En una entrevista con Vanity Fair, Wells recuerda que, mientras escribía el guion, “dejé que los recuerdos y anécdotas de mi niñez formaran una especie de esqueleto narrativo. Mientras más pensaba sobre esas cuestiones de la infancia, el proceso de escritura avanzaba y se iba desarrollando la historia. Creo que, en muchos sentidos, justamente de eso se trató escribir en este caso. Atravesar los recuerdos, lidiar con diversos sentimientos y, en última instancia, con el dolor”. La directora también explica que, para lograr que las actuaciones tuvieran la sutileza y la potencia necesarias, el dúo de actores compartió tiempo y espacio durante dos semanas antes de comenzar el rodaje, y que muchas de las cosas que ocurrieron entonces, lejos de la cámara, terminaron deslizándose en el guion y los diálogos finales. Precisamente en la dirección actoral, en la manera en la cual el relato evita cualquier obviedad “psicologista”, en la falta de respuestas claras y la presentación de muchas dudas y ambigüedades, radica en gran medida la extraña sensibilidad de Aftersun. “Creo que hay mucho por percibir. Hay muchas capas y ningún espectador las percibe a todas. Cada uno toma diferentes detalles y ve arcos diferentes. De alguna extraña manera, creo que he creado una suerte de elige tu propia aventura que siempre termina con la misma conclusión”.

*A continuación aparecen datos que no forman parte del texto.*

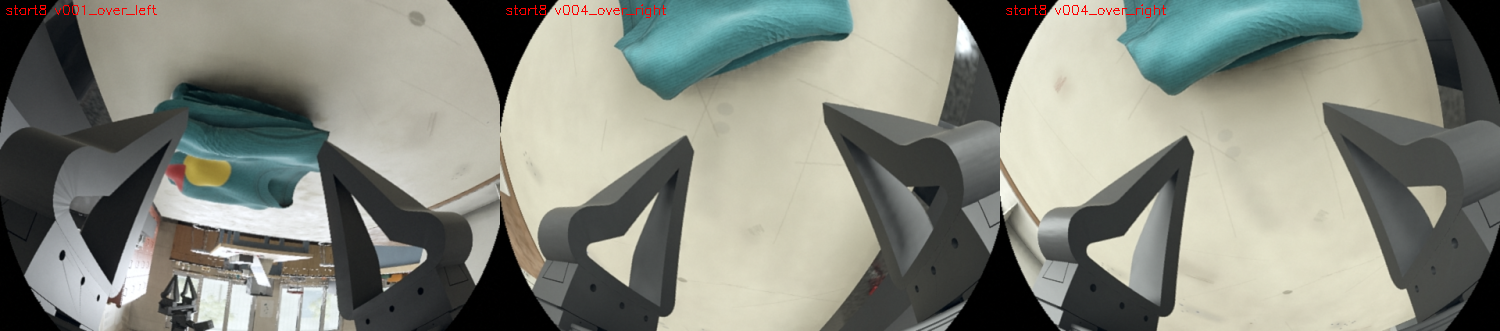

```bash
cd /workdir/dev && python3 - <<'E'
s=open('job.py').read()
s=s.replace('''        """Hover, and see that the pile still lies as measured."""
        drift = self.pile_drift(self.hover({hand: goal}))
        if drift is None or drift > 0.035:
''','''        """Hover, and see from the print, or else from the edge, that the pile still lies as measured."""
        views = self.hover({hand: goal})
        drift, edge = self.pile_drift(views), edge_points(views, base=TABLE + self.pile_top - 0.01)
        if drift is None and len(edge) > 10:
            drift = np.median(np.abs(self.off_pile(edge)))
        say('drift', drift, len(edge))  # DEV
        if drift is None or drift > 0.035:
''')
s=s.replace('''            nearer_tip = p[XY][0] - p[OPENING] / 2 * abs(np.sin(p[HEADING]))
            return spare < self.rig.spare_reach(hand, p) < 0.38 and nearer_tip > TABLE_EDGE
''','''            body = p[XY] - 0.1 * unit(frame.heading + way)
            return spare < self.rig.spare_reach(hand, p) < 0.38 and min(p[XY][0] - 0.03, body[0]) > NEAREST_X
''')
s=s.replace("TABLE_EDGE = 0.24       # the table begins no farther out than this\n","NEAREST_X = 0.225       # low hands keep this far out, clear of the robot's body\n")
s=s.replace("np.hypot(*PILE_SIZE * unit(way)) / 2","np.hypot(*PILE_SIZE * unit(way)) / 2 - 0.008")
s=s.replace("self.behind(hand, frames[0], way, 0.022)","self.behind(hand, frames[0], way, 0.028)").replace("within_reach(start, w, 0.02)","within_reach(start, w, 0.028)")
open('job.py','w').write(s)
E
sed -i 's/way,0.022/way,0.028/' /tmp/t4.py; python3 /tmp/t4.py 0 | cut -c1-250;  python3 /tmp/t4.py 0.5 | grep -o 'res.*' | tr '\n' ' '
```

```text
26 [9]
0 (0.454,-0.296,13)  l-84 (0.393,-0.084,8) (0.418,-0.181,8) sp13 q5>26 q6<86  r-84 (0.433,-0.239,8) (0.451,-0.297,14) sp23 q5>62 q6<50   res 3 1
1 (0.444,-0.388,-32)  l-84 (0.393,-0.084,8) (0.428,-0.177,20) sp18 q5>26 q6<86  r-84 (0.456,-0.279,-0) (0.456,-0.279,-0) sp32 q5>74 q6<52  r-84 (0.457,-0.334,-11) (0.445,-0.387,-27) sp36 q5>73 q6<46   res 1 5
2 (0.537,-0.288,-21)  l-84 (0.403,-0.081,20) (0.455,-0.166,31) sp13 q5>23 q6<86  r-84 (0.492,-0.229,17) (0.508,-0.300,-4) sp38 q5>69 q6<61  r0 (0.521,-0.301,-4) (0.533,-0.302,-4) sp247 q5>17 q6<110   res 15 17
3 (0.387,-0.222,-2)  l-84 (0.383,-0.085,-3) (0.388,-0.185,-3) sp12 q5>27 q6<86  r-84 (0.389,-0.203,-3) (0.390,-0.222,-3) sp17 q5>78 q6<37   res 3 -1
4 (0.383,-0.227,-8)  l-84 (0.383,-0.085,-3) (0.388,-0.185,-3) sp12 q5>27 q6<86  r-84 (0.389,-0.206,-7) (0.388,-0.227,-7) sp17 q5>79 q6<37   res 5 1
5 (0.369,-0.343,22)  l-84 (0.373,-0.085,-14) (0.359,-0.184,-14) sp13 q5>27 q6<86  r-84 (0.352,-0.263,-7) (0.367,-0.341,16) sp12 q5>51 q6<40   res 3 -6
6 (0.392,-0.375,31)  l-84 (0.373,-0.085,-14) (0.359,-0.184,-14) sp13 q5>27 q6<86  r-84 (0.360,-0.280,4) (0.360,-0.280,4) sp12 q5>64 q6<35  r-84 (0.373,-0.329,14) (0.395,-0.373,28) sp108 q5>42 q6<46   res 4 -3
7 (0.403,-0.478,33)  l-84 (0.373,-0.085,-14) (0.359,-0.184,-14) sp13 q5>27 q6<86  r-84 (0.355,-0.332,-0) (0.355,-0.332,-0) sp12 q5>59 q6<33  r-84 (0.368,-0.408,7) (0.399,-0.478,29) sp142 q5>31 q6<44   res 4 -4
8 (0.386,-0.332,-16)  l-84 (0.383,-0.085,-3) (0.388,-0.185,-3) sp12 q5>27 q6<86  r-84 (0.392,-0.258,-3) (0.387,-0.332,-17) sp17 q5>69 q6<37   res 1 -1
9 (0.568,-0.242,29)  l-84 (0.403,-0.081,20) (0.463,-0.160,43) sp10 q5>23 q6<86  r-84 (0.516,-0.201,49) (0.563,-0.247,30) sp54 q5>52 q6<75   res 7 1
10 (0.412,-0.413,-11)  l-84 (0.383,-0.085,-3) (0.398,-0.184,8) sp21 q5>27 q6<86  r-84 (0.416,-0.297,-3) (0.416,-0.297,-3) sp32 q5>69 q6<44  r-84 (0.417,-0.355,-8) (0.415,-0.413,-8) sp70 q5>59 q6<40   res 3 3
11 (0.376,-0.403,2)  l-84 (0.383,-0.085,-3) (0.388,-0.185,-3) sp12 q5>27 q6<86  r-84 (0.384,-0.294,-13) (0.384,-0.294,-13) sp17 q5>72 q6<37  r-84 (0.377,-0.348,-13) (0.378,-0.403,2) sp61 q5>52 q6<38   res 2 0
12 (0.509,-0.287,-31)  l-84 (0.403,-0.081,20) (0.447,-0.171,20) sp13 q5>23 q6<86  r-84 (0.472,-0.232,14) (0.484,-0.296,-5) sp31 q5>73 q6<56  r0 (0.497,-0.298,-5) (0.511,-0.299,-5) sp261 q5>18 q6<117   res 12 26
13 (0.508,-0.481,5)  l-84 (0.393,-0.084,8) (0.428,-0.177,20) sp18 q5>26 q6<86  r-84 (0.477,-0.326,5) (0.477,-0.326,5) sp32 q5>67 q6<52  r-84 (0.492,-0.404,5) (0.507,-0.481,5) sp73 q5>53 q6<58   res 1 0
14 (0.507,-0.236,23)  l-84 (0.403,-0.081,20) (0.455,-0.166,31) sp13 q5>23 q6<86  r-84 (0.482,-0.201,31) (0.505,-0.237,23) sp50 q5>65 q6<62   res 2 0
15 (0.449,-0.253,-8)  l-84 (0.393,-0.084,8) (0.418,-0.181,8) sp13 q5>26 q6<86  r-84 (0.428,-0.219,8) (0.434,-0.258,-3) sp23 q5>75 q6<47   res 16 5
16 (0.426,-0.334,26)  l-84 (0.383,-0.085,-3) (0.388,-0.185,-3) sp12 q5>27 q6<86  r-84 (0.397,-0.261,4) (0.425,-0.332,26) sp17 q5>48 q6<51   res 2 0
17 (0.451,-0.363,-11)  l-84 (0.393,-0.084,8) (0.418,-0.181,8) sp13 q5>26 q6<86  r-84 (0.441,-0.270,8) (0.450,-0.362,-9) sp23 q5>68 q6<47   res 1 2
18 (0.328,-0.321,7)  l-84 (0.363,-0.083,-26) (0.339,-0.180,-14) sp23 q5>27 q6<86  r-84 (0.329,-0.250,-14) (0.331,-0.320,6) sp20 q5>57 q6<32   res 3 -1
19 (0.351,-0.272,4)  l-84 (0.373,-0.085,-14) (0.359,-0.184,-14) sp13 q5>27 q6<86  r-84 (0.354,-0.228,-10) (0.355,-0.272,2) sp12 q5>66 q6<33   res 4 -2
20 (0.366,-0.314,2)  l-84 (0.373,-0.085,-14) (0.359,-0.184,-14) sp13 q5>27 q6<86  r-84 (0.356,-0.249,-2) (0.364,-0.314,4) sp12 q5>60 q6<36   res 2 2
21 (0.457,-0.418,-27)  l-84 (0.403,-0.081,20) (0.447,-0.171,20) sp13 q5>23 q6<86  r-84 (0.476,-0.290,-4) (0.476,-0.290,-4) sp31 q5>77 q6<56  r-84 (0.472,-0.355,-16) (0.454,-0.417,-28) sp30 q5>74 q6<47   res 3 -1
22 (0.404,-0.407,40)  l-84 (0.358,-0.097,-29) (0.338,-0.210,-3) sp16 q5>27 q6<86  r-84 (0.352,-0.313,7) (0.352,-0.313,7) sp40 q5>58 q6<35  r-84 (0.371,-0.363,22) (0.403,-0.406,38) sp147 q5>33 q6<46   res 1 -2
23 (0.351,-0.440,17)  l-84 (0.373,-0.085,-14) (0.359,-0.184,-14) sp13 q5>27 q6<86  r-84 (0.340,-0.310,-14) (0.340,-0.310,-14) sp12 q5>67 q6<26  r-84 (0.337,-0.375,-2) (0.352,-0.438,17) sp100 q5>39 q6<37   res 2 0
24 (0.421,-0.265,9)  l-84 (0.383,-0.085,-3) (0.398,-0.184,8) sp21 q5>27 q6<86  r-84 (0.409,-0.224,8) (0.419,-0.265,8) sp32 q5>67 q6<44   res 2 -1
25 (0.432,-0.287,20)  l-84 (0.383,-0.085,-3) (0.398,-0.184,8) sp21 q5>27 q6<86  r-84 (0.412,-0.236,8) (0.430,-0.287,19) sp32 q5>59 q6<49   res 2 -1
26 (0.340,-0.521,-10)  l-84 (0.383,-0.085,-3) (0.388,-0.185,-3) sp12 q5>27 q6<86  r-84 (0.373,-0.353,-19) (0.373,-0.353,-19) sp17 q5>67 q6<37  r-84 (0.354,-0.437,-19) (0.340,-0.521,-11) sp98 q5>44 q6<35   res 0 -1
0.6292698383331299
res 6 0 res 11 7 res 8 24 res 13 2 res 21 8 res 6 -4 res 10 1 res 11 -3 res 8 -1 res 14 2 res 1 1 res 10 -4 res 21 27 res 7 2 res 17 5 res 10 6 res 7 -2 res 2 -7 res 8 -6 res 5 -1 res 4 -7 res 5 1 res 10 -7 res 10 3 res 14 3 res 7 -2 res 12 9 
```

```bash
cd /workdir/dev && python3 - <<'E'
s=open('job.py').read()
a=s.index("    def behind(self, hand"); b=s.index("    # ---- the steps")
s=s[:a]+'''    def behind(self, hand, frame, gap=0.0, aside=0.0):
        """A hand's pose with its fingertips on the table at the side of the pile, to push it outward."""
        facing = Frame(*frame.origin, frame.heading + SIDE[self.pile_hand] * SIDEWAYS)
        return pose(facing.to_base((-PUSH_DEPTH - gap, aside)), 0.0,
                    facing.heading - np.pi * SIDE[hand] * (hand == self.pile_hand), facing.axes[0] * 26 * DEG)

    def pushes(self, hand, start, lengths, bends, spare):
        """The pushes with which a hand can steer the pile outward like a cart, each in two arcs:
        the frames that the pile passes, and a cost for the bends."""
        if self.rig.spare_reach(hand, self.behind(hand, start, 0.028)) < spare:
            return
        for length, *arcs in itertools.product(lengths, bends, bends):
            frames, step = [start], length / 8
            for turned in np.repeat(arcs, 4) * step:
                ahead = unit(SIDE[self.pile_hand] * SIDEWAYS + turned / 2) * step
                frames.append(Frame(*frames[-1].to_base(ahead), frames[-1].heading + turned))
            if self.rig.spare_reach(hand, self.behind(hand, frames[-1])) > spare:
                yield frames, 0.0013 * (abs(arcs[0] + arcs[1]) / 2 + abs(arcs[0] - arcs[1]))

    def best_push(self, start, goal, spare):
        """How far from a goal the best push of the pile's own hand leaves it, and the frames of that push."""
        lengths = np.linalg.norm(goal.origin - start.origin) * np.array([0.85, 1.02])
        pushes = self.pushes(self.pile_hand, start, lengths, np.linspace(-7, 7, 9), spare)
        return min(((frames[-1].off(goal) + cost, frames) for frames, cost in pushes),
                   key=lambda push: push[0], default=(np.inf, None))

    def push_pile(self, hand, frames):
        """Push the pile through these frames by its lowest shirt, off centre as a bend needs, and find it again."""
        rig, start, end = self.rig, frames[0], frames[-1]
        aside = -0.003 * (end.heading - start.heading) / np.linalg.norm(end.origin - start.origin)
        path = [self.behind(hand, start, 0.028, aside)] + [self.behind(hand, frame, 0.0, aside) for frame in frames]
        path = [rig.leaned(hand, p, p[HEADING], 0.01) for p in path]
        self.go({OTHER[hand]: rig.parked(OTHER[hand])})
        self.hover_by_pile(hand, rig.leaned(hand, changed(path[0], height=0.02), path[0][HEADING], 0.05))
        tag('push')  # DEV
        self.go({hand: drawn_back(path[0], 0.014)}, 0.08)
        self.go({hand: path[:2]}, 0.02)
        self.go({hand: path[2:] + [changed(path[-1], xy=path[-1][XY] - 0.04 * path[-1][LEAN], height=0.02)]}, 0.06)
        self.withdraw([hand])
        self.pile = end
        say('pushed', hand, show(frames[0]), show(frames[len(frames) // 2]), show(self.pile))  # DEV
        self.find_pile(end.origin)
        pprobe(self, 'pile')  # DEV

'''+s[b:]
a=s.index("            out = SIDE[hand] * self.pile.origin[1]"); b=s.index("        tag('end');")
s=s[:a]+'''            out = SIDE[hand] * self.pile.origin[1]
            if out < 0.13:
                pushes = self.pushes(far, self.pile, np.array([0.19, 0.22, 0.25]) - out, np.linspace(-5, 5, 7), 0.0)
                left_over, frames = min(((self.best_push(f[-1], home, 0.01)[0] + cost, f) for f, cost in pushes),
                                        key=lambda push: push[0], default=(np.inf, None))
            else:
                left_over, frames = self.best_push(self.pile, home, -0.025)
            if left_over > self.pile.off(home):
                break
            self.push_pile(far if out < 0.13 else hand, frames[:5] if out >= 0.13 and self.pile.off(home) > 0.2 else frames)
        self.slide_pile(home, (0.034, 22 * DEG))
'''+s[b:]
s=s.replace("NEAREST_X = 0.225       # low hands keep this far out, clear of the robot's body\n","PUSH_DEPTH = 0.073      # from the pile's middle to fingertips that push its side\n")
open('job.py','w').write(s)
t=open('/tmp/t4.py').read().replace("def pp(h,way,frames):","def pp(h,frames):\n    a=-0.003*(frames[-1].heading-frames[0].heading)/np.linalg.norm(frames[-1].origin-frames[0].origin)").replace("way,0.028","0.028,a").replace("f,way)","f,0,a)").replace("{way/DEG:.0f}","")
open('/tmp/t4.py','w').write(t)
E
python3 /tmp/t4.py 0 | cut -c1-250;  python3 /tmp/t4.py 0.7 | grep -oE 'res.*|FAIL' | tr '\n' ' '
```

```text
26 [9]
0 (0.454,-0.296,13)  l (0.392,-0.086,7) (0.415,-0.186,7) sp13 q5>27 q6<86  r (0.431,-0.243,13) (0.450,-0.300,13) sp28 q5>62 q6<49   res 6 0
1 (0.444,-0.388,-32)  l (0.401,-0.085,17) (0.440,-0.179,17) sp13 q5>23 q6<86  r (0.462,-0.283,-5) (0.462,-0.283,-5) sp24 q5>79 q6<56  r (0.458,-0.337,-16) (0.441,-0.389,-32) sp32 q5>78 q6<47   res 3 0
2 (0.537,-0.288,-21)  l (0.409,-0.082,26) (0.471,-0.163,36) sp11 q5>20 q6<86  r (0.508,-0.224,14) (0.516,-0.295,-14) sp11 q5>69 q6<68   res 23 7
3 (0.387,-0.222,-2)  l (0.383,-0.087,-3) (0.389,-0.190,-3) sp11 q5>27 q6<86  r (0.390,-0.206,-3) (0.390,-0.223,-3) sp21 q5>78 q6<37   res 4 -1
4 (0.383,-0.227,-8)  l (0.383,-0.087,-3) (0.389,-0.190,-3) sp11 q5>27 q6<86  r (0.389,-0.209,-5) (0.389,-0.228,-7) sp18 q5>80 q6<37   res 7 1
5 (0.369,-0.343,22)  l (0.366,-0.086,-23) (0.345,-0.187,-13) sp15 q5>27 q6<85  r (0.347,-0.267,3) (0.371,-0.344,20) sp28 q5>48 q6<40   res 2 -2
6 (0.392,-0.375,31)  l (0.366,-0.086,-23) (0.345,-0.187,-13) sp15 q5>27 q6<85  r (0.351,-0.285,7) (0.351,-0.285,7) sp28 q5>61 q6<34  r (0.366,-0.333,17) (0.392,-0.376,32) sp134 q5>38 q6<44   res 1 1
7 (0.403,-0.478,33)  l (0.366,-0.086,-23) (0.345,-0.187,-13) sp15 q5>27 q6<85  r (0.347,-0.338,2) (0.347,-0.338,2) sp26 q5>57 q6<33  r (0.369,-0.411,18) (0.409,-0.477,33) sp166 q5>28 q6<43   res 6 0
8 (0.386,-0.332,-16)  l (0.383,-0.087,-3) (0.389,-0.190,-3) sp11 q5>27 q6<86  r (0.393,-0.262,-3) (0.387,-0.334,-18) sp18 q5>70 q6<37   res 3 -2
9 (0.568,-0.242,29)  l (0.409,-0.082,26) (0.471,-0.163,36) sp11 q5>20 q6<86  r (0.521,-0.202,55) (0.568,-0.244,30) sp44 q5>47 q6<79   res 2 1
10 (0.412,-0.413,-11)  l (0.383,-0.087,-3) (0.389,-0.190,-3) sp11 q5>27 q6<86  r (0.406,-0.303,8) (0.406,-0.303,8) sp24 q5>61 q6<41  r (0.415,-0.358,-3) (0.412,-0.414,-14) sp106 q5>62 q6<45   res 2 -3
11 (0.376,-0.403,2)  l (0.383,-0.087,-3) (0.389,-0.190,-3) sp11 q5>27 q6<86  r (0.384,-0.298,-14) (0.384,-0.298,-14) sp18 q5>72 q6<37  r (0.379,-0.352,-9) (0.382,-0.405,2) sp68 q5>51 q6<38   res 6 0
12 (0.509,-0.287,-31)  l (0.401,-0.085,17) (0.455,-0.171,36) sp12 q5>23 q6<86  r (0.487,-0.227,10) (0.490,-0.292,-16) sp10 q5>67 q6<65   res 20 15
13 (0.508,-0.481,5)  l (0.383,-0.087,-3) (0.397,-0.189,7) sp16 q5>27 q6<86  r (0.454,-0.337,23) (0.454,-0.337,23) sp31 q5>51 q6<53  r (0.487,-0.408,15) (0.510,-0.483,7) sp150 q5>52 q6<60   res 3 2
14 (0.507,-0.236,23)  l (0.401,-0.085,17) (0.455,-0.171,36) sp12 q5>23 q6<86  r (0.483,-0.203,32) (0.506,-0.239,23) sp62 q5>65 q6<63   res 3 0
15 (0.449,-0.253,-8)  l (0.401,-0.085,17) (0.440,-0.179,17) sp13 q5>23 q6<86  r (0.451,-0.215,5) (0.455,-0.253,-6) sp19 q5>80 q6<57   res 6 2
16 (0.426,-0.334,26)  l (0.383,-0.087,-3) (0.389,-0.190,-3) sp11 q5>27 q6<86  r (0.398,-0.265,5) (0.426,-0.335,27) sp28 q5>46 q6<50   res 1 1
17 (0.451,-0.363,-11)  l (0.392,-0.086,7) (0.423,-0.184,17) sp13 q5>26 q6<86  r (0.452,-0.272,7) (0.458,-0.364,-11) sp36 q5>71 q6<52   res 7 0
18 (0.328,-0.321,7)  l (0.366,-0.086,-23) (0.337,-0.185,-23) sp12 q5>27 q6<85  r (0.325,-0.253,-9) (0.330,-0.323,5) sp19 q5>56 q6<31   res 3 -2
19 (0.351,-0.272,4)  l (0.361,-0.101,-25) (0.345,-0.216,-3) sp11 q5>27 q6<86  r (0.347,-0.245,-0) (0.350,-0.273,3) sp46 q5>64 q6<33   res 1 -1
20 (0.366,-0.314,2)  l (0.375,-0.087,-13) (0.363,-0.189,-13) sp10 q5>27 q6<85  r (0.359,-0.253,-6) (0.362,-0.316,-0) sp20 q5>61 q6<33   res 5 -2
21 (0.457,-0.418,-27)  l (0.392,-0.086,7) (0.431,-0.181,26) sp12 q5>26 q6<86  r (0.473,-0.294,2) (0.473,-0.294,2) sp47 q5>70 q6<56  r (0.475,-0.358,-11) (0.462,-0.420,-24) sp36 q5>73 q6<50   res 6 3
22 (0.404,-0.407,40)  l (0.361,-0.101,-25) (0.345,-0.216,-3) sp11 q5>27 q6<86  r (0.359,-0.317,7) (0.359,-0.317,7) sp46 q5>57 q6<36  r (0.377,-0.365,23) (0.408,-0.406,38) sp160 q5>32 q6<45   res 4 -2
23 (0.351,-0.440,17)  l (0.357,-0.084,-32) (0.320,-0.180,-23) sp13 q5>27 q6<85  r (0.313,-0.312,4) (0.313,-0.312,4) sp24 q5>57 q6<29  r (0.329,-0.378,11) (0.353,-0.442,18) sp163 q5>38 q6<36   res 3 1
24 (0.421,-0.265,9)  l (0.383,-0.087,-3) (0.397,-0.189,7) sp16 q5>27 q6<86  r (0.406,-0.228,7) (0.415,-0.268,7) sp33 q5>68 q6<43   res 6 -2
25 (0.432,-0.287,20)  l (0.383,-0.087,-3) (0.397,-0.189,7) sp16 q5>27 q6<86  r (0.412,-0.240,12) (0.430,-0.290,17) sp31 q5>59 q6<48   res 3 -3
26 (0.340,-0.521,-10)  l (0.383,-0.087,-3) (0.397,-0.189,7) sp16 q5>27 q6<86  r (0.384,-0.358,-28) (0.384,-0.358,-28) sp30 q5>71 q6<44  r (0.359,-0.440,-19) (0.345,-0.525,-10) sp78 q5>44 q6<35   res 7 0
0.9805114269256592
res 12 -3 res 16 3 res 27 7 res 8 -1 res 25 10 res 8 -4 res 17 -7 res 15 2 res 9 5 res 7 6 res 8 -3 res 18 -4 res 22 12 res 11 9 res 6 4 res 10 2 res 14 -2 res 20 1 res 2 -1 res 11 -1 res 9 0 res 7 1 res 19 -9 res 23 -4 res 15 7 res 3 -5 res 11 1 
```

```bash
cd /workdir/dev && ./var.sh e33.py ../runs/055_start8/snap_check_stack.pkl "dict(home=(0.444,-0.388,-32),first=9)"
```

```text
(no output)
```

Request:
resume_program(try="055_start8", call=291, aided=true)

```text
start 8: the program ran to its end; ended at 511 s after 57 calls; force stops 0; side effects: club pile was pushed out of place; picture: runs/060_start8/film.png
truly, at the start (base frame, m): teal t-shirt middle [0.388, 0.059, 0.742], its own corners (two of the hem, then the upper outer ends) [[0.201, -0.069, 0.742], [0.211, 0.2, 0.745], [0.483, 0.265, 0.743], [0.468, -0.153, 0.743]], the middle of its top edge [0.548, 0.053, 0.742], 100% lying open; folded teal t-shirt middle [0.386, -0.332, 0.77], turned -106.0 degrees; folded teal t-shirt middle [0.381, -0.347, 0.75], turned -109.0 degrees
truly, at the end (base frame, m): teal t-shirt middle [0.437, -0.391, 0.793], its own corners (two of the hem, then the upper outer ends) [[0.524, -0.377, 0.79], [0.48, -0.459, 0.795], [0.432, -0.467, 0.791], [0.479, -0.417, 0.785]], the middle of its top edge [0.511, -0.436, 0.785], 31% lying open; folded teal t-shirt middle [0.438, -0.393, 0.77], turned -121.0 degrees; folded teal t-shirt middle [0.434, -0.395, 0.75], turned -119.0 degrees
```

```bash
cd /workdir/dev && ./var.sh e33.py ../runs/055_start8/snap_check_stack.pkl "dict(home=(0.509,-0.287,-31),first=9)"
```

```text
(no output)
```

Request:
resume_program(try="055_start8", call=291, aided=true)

El cine contemporáneo está hiper poblado de aquello que los angloparlantes llaman coming-of-age, relatos de crecimiento, de paso de una edad a otra, con sus ritos de iniciación formales o intangibles. Aftersun es otra cosa: la cristalización de un período breve pero muy intenso en la infancia de la protagonista. El retrato agridulce de un momento que nunca volvería a repetirse, tamizado por un dolor que no se muestra de manera tangible pero puede intuirse con fuerza. El recuerdo de unas vacaciones que se rememoran con lágrimas que mezclan la ternura y la bronca. El gran logro de Charlotte Wells es tan fácil de describir como difícil de lograr: todo está allí, pero escondido entre los pliegues de las escenas, sin necesidad de recurrir a una voz en off que señale las emociones o subraye los deseos y miedos. Está allí en cada una de las sesiones de tai chi que no logran expulsar de Calum esa angustia creciente, innombrable, terrible. Y también en las miradas de Sophie, cuya candidez comienza a cederle el espacio a un pavor por lo que podría venir, algo que no se conoce ni debería conocerse a su edad, una sensación de pérdida, de enorme vacío, a pesar de que nada se ha perdido aún.